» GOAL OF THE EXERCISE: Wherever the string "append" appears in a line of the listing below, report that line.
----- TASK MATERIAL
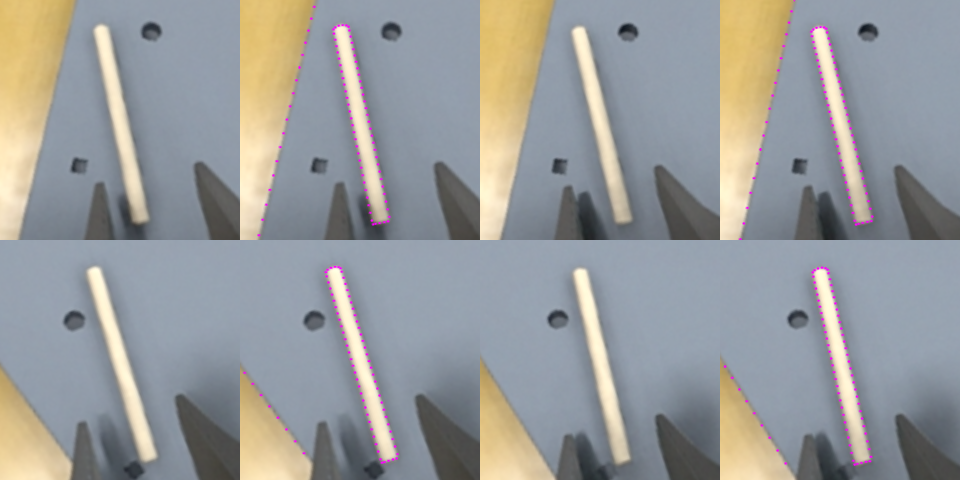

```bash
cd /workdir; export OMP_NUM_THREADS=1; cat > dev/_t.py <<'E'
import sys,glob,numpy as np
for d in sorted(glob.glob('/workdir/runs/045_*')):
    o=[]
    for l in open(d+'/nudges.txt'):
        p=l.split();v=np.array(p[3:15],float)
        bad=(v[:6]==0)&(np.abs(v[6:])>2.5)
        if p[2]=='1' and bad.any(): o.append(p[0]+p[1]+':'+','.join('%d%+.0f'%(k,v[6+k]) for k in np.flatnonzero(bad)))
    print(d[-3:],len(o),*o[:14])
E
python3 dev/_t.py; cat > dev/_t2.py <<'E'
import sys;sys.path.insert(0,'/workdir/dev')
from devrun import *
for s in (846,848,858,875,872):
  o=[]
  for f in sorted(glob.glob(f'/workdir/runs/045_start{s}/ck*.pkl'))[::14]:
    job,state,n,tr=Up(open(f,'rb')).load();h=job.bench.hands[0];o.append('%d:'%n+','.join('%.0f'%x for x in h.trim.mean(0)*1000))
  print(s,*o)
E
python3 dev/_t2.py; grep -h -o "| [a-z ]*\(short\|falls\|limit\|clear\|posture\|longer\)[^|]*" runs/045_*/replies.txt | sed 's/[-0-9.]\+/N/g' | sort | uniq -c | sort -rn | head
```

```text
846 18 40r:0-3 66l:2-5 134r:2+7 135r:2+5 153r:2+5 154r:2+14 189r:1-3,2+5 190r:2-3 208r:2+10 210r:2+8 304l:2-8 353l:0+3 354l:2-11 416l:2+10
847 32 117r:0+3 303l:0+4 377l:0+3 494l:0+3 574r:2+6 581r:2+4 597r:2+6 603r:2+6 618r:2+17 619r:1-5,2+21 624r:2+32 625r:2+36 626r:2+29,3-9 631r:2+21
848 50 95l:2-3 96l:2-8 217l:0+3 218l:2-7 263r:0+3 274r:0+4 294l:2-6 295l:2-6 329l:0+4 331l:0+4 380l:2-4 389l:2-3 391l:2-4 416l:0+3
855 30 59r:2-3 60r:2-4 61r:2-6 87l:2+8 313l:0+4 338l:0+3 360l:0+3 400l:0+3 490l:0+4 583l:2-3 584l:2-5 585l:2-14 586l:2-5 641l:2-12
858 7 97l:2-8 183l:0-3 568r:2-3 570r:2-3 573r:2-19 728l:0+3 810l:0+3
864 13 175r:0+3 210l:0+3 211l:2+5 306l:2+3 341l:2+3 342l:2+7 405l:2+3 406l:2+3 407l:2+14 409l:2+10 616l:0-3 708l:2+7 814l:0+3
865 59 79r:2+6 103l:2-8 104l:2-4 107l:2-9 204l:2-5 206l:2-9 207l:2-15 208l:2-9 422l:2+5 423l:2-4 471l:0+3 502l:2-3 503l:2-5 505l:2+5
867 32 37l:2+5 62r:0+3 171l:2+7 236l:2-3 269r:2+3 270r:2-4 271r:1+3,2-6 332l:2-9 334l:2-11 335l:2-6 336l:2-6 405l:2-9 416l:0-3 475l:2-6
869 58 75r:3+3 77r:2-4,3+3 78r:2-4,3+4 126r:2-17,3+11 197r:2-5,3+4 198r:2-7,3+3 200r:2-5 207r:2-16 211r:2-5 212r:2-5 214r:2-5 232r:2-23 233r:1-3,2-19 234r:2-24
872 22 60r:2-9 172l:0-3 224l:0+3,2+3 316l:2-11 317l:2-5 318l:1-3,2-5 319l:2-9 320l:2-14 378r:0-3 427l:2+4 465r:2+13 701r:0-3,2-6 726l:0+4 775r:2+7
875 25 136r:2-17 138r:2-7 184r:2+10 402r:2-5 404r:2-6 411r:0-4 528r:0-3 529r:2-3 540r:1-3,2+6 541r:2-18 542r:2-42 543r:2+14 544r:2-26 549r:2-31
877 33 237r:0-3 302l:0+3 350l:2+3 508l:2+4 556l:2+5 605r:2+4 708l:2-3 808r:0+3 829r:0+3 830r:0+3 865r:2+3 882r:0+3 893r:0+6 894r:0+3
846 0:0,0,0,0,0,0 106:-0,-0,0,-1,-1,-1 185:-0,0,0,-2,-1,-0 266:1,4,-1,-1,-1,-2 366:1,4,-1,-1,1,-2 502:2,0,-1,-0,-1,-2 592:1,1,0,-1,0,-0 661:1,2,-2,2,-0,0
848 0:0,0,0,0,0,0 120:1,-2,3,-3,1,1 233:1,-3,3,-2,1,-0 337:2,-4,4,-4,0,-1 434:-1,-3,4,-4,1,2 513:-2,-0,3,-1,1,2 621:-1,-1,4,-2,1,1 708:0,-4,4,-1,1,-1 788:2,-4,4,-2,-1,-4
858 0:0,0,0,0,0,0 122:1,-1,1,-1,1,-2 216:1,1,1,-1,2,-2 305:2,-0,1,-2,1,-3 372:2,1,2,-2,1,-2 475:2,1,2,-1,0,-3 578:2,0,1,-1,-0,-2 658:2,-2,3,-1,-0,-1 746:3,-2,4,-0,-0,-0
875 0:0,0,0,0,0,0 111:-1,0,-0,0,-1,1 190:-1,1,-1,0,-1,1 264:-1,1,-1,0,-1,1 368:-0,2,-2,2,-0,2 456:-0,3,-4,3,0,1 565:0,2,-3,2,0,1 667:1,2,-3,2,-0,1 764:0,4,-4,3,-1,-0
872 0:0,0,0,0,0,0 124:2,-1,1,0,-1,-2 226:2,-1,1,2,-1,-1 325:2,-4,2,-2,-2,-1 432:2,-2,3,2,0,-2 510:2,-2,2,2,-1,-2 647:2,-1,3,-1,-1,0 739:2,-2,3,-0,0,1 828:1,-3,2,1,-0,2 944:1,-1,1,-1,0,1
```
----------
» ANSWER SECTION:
        if p[2]=='1' and bad.any(): o.append(p[0]+p[1]+':'+','.join('%d%+.0f'%(k,v[6+k]) for k in np.flatnonzero(bad)))
    job,state,n,tr=Up(open(f,'rb')).load();h=job.bench.hands[0];o.append('%d:'%n+','.join('%.0f'%x for x in h.trim.mean(0)*1000))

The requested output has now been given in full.